永年連れ添った夫たちを、その目の前で裏切ってゆく。

純白のウェディングドレスをまくり上げられた新婦は、
ツヤツヤとした光沢に包まれた城のストッキングの脚をばたつかせながら、
抑えつけられた円卓のうえ、テーブルクロスをくしゃくしゃにしながら、はやくもなん人めかの男を迎え入れて、
うろたえる新郎のまえ、花嫁修業に耽ってゆく。

そう。
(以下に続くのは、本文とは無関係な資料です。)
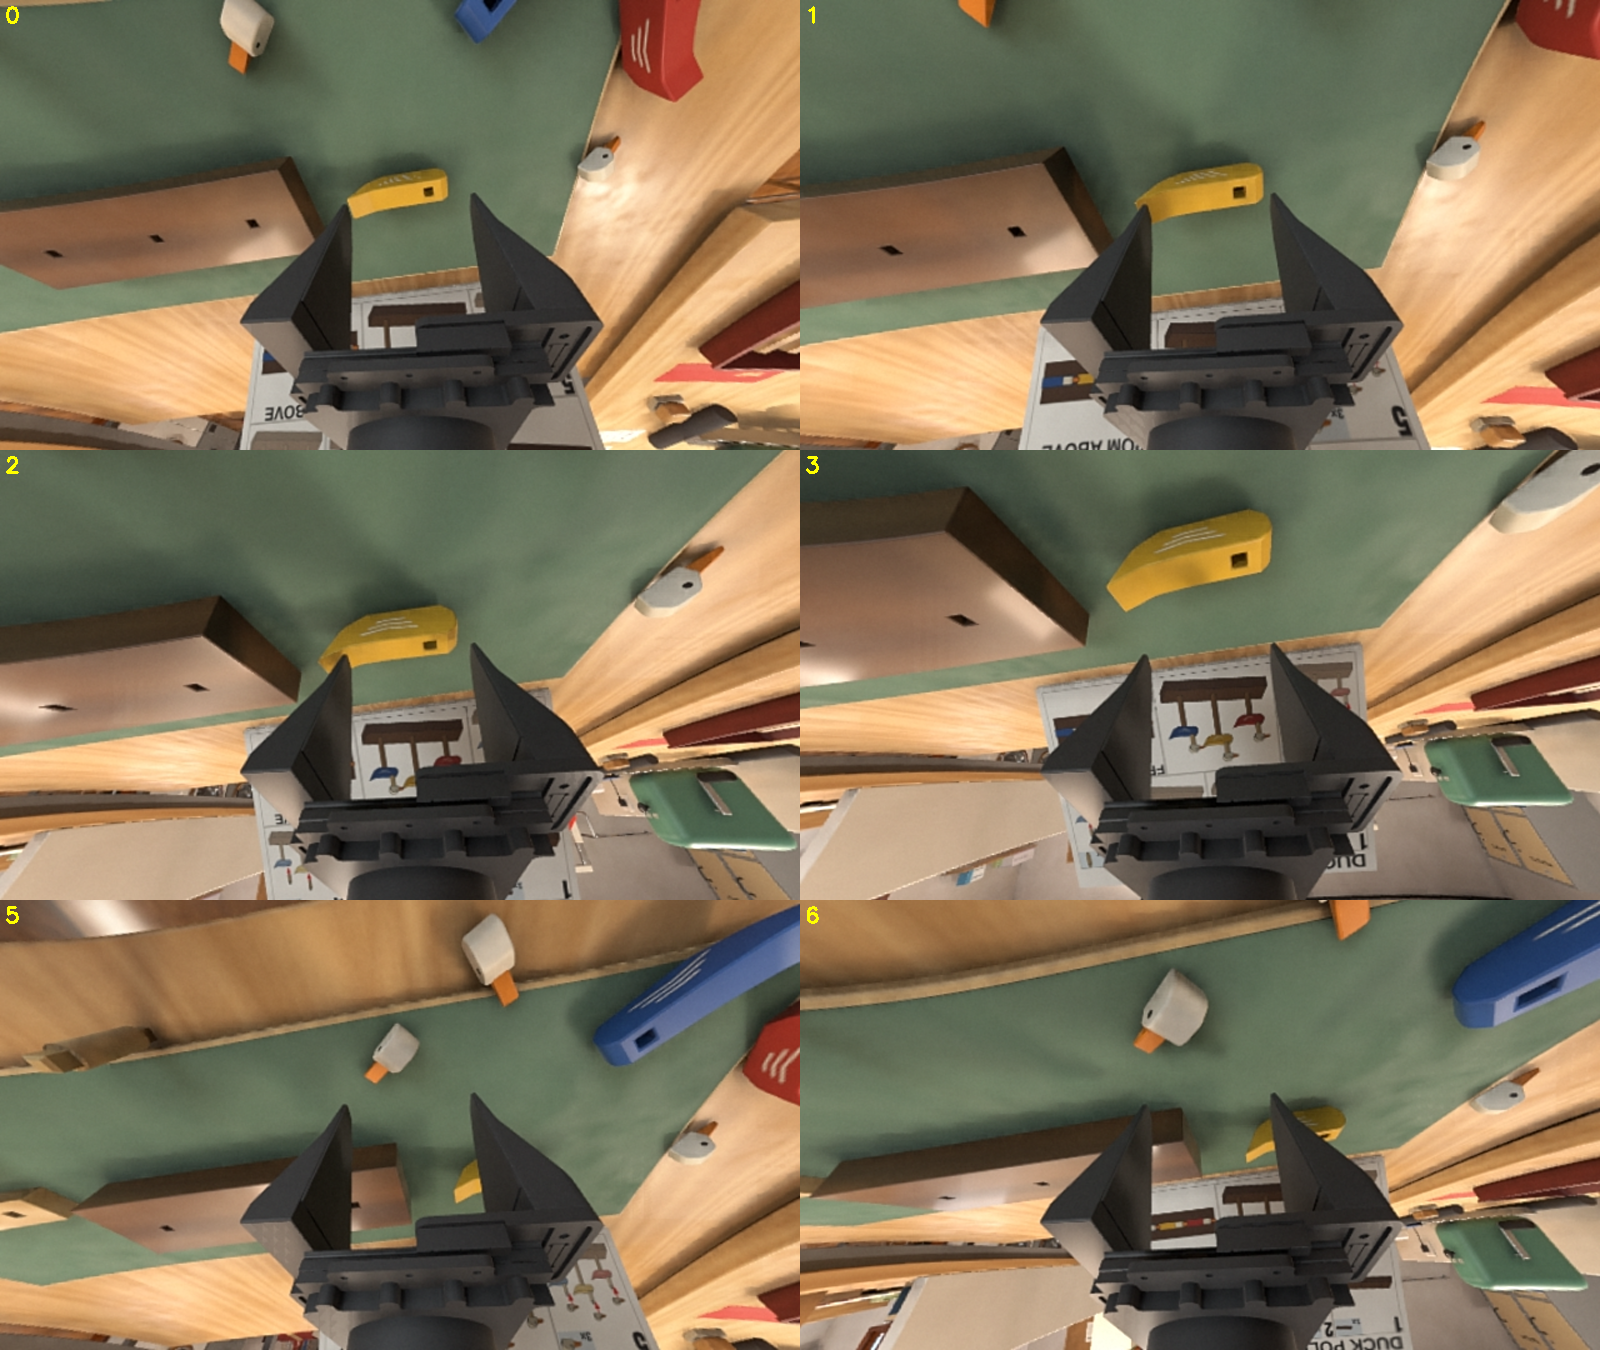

一部の男性は、退席を許されない。
この佳き日の主役を勤める男性と。
その種の歓びを自覚できるものたちは。
招待客の男性の多くが席を立ったあとも、宴席にとどまるという忌まわしい特権を与えられる。
妻が、娘が、妹が組み敷かれ、
よそ行きのスーツのすそを乱し、
ブラウスをはだけられ、
ブラジャーの吊り紐を切られながら、
家族の前であることも忘れて、吸血鬼どもの支配を受け容れよがり狂ってしまうまで、
しっかりと見届けさせられ、たんのうさせられる。

宴は、真夜中まで尽きることがない。
この式場では、披露宴の部屋の借り切りは、真夜中までとなっているから。
昂ぶり切った夫たちは、さいごには相手を取り換えあって、交わってゆく。
新郎は、新婦の友人代表と。
新婦の父は、新郎の母と。
新郎の父は、自分のまな娘と。
見境なく襲いかかって、身体を交え息を弾ませあってゆく。
それが、夫たちの払った代償に対する対価――
吸い取った血潮を口許に光らせたまま。